Project summary Each year over 100,000 Americans begin dialysis when their kidneys lose the capacity to remove toxins from the blood and half of them die within five years. These high mortality rates are in part due to the ineffectiveness of dialysis at removing protein-bound uremic toxins (PBUTs) such as indoxyl sulfate and p-cresol sulfate, which would otherwise be removed by healthy kidneys. Herein, we propose a non-invasive ingestible bubble tea to reduce the blood concentration of PBUTs and improve the outcomes of patients with end stage kidney disease (ESKD). In contrast to conventional treatments, which attempt to remove toxins from the blood by dialysis, this research offers a radically different approach, which prevents the formation of toxins at their origin. PBUTs are byproducts of gut microbial metabolism; indole and p-cresol originate in the gut from fermentation of amino acids and both solutes are sulfonated in the liver to form the PBUTs indoxyl sulfate and p-cresol sulfate. We propose a novel microbe enriched bubble tea which will expand the capacity of the gut to degrade the uremic toxin (UT) precursors (indole and p-cresol) and thereby prevent their sulfonation to toxic forms in the liver. The bubble components will be engineered to remain tight in the stomach, hence protecting the hydrogel entrapped microbes from low pH, and then swell at neutral pH in the small intestine and colon, allowing UTs to diffuse into the hydrogel where the UT degrading microorganisms will deactivate them. Finally, the bubble tea will be excreted intact without altering the natural gut microbiome. This concept builds on the successful applications of microbe enriched hydrogels in bioengineering and environmental engineering for drug delivery and wastewater treatment. We will develop the bubble tea by first enriching novel indole and p-cresol degrading microbes from the environment, second engineering specialized hydrogel carriers for the microbes, and finally replicating their trip through the gut in well controlled bioreactor units. The substrate profiles, pH gradients, and removal rates will be experimentally measured and mathematically simulated to visualize spatial localization of bacteria and to determine UT degradation over time. Delivering these hydrogels in a formulated bubble tea drink could improve the lives of chronic kidney disease and ESKD patients by reducing the burden from uremic symptoms and complications.

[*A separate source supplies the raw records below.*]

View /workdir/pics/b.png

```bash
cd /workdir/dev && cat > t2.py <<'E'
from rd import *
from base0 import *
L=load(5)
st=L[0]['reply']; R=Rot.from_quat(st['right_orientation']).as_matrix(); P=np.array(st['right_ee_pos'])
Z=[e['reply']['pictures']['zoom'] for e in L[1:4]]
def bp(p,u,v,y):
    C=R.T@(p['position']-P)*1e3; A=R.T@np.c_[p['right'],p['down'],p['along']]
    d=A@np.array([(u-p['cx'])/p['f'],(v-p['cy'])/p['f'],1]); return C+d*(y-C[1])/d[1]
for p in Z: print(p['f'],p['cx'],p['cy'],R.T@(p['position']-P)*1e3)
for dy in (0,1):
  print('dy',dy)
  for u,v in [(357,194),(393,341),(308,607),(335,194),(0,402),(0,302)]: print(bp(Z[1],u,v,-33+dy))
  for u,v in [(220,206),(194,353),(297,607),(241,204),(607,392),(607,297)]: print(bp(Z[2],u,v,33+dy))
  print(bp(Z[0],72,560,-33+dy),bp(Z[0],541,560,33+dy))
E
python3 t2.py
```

项目总结 每年有超过10万美国人在肾脏失去排出能力时开始透析 血液中的毒素，其中一半在五年内死亡。这些高死亡率在一定程度上 由于透析在清除蛋白结合的尿毒症毒素(PBUT)方面无效，例如 吲哚硫酸盐和对甲酚硫酸盐，否则会被健康的肾脏清除。 在此，我们提出了一种非侵入性的可食用泡泡茶来降低血药浓度 PBUT和改善终末期肾病(ESKD)患者的预后。 与传统疗法不同的是，传统疗法试图通过透析去除血液中的毒素， 这项研究提供了一种截然不同的方法，它可以防止人体内毒素的形成 起源。多溴联苯并呋喃是肠道微生物代谢的副产品；吲哚和对甲酚起源于 氨基酸和两种溶质的发酵产生的肠道在肝脏中磺化，形成 硫代吲哚硫酸盐和对甲酚硫酸盐。我们提出了一种新型的富含微生物的泡泡茶 这将扩大肠道降解尿毒症毒素(UT)前体(吲哚和 对甲酚)，从而防止它们在肝脏中磺化成有毒形式。气泡组件 会在胃里保持紧致，从而保护被困住的水凝胶 微生物来自低pH，然后在中性pH下在小肠和结肠中膨胀，允许 UTS扩散到水凝胶中，在那里UT降解微生物将使它们失活。 最后，泡茶将被原封不动地排泄出来，而不会改变自然的肠道微生物群。这 概念建立在富微生物水凝胶在生物工程中的成功应用 以及药物输送和废水处理的环境工程。 我们将首先通过丰富新的吲哚和对甲酚降解菌来开发泡茶 从环境方面来说，二次工程专门为微生物设计了水凝胶载体，以及 最后，在控制良好的生物反应器单元中，复制它们的肠道之旅。该衬底 将对剖面、pH梯度和去除速率进行实验测量和数学计算 模拟以可视化细菌的空间定位并确定UT随时间的降解。 将这些水凝胶制成配方泡泡茶饮料可以改善慢性阻塞性肺病患者的生活 肾脏疾病和ESKD患者通过减少尿毒症症状和 并发症。